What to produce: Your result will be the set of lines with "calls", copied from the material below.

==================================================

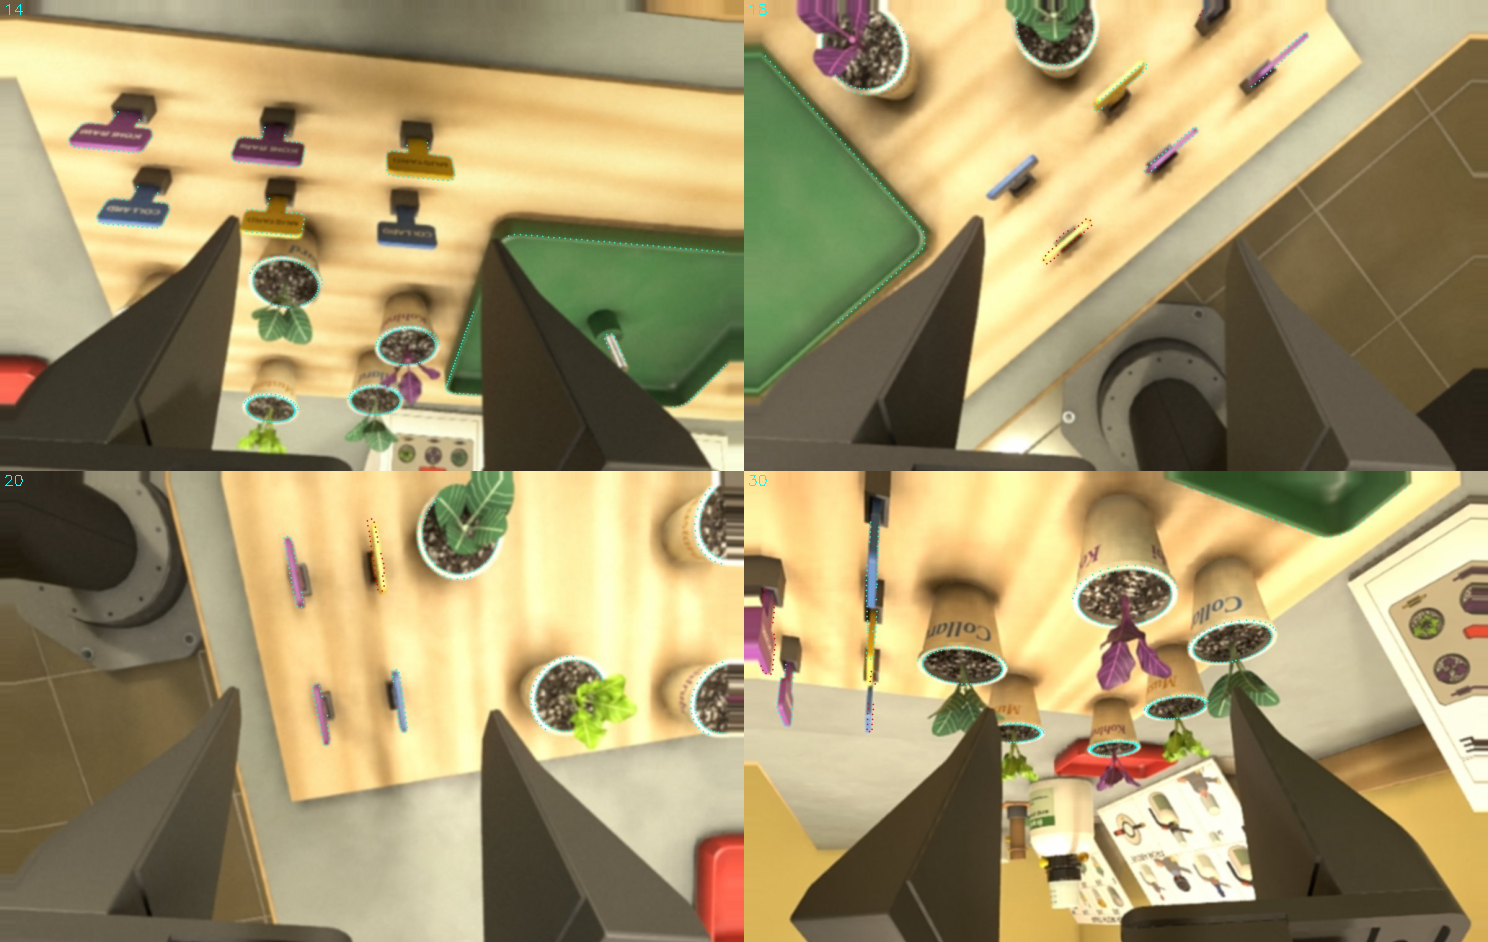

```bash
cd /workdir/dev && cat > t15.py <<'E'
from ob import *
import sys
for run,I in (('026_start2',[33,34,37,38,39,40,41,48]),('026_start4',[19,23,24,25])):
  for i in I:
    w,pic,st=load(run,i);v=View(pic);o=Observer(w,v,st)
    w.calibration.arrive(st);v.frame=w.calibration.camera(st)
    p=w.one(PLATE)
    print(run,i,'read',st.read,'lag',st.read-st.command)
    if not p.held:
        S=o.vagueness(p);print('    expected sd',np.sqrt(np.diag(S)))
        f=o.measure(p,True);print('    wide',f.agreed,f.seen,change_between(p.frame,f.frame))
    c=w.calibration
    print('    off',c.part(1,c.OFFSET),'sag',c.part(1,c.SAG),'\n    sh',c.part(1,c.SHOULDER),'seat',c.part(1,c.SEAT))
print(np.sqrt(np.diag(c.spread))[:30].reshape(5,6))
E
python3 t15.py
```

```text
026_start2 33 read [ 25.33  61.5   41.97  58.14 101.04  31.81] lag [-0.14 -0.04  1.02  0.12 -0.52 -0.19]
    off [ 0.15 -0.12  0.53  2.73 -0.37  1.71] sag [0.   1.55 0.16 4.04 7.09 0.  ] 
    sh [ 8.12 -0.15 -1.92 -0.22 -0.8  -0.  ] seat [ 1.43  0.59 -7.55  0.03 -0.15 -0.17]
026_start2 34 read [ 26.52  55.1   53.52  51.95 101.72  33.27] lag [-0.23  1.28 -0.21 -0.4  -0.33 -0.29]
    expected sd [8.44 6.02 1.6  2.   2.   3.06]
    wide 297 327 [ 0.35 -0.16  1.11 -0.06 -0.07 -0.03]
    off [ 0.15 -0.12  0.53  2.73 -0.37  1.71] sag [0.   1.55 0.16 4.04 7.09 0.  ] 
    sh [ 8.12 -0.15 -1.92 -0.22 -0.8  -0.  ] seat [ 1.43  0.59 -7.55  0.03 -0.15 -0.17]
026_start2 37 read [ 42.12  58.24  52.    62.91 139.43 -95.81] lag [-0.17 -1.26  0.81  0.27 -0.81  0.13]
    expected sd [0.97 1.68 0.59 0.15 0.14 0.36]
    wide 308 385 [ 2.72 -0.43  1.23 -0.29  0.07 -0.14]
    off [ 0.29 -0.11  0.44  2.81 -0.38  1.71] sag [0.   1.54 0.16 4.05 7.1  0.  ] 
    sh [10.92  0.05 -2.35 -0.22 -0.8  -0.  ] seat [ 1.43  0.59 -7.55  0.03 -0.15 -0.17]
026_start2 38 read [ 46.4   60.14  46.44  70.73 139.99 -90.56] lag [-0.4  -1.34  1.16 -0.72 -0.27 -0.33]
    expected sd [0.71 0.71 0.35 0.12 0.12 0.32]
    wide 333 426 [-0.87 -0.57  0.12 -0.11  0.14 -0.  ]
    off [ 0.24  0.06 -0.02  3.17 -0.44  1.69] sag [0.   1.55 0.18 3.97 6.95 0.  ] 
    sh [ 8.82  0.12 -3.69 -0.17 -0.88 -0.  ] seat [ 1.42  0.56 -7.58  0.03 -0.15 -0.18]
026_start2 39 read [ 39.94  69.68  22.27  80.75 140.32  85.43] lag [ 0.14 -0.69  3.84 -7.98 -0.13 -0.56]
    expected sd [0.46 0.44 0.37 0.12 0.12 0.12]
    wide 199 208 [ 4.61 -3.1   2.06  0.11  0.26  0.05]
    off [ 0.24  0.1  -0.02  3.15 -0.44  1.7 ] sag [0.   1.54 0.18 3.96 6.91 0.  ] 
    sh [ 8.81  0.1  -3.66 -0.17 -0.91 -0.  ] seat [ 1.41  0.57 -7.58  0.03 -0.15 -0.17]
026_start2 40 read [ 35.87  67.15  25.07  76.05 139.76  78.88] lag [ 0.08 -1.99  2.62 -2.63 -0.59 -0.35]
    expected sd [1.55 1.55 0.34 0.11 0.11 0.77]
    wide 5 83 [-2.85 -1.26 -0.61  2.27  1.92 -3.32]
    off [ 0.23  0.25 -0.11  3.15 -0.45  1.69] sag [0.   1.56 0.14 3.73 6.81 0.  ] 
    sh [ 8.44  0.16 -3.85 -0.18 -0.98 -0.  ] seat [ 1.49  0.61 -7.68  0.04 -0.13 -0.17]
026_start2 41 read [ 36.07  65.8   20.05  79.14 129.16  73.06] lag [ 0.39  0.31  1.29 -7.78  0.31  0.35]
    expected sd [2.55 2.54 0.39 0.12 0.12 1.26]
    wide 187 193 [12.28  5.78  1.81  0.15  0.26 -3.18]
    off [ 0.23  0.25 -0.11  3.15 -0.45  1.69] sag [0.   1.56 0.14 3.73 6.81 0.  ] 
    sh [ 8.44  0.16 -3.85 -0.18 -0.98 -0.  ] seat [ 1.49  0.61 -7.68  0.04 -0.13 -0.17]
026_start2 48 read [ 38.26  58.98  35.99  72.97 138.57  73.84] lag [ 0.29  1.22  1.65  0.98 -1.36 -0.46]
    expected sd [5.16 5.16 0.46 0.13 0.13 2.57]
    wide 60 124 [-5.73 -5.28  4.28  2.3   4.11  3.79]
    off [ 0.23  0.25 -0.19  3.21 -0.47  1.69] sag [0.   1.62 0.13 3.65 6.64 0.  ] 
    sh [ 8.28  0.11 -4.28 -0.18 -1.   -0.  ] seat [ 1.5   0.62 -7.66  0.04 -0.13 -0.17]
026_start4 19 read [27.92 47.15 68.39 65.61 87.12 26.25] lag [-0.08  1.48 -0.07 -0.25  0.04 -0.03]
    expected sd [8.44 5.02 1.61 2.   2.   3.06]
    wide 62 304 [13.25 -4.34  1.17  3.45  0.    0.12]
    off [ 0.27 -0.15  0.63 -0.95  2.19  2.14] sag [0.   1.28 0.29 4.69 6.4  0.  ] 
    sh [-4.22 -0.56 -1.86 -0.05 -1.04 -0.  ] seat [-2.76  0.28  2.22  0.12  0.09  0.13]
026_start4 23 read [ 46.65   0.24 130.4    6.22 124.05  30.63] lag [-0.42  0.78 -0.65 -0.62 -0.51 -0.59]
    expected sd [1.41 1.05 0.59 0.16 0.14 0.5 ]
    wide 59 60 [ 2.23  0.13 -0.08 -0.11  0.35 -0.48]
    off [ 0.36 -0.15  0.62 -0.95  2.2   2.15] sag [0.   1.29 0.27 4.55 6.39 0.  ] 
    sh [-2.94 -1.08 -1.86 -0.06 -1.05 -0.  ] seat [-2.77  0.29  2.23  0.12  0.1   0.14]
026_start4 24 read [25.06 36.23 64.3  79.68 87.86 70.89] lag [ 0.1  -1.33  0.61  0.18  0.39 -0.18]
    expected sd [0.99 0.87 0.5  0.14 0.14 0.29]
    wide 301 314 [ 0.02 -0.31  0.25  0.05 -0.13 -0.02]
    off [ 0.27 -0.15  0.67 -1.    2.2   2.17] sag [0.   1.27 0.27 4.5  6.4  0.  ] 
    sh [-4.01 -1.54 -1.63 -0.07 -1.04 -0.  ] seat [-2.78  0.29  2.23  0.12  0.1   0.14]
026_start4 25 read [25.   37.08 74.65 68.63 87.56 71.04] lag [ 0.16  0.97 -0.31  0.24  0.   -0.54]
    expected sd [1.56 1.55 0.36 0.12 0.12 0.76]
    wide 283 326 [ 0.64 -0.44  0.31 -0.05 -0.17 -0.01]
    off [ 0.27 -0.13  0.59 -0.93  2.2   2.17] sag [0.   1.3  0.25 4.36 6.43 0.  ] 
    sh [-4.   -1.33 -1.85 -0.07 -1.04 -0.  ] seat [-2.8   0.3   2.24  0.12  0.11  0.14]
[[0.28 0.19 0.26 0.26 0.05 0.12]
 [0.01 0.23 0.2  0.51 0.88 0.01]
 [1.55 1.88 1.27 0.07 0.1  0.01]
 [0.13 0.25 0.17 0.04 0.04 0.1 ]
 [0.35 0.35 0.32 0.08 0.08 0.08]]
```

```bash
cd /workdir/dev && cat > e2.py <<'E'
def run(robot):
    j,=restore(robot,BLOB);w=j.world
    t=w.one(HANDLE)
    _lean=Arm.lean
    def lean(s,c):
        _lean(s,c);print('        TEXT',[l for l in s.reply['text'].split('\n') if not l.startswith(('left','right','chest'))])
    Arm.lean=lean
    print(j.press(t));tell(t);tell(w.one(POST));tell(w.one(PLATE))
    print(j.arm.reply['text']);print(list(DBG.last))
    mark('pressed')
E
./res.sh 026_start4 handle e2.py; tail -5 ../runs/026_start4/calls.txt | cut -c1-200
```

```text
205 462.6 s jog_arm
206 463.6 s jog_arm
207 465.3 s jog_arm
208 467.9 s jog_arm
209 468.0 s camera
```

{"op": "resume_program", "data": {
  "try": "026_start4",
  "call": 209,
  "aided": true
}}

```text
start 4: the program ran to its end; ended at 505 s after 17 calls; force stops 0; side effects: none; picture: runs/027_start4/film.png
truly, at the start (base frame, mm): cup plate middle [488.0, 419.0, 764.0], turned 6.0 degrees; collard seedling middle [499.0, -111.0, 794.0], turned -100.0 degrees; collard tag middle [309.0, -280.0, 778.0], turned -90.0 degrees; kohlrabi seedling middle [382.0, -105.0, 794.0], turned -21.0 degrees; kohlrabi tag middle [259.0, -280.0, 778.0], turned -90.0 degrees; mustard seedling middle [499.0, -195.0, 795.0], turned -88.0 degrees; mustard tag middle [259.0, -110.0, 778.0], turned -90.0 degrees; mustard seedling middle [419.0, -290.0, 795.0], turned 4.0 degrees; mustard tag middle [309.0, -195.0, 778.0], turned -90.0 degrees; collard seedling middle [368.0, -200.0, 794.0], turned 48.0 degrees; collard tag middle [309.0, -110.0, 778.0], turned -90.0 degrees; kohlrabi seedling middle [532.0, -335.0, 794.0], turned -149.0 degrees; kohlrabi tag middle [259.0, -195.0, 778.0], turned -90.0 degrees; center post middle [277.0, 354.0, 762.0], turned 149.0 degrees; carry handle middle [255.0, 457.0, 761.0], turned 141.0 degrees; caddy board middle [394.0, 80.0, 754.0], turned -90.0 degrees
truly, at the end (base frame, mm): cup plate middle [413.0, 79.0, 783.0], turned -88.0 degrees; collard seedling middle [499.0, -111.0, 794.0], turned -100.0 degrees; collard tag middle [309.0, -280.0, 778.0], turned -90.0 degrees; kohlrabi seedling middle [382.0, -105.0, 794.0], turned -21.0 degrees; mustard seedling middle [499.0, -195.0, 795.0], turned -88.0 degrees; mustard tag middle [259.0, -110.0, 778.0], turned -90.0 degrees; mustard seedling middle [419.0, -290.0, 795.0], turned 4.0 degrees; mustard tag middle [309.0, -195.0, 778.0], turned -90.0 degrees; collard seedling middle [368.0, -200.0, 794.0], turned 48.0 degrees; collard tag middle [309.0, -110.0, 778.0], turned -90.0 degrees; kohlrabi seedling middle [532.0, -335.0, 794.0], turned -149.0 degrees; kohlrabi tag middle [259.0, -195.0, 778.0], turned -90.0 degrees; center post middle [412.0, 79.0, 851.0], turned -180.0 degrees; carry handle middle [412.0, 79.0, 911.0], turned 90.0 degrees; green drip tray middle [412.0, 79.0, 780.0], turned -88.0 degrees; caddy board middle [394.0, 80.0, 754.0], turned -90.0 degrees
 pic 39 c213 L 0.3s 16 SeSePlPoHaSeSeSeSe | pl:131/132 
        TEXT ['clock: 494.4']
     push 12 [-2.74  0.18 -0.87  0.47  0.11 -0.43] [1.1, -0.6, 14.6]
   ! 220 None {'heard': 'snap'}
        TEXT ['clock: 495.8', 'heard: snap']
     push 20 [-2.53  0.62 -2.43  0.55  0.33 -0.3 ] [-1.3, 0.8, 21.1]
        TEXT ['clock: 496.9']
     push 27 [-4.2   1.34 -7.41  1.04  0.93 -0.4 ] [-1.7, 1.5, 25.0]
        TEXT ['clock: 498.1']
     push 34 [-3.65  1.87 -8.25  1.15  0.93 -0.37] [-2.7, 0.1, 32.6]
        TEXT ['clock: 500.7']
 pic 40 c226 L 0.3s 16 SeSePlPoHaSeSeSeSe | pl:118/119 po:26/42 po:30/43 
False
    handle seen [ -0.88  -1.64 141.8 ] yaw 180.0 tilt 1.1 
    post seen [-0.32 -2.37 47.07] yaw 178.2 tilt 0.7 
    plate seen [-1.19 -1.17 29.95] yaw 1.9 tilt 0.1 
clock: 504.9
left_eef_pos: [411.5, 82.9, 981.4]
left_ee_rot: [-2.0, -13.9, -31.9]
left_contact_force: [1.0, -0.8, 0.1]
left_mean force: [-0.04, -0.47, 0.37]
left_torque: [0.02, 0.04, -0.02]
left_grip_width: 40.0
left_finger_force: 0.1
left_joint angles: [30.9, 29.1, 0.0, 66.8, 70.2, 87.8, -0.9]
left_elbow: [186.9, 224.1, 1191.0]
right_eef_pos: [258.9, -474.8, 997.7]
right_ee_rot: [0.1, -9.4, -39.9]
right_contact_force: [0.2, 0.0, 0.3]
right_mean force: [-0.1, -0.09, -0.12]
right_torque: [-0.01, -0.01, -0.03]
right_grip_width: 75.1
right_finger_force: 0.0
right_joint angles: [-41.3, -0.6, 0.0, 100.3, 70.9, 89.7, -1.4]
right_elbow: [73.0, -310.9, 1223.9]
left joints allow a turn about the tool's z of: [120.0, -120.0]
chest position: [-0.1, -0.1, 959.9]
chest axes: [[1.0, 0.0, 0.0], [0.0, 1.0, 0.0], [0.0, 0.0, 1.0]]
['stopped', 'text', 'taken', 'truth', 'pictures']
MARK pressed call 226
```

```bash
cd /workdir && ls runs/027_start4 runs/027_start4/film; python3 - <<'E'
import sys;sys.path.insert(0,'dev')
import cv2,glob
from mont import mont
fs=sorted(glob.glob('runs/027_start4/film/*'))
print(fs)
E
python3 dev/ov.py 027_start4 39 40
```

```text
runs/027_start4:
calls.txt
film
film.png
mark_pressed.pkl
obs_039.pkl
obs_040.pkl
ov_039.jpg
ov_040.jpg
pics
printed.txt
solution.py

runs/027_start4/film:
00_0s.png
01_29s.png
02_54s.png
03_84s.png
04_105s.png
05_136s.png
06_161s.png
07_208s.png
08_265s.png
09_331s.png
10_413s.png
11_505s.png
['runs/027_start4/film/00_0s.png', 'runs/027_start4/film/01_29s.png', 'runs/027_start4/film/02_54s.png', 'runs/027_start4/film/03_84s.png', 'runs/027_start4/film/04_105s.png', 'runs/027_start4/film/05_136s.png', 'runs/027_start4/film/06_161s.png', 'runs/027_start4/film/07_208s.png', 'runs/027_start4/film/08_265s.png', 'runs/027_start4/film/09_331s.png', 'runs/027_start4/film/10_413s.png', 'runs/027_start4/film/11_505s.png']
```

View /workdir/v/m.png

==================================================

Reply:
./res.sh 026_start4 handle e2.py; tail -5 ../runs/026_start4/calls.txt | cut -c1-200
start 4: the program ran to its end; ended at 505 s after 17 calls; force stops 0; side effects: none; picture: runs/027_start4/film.png
calls.txt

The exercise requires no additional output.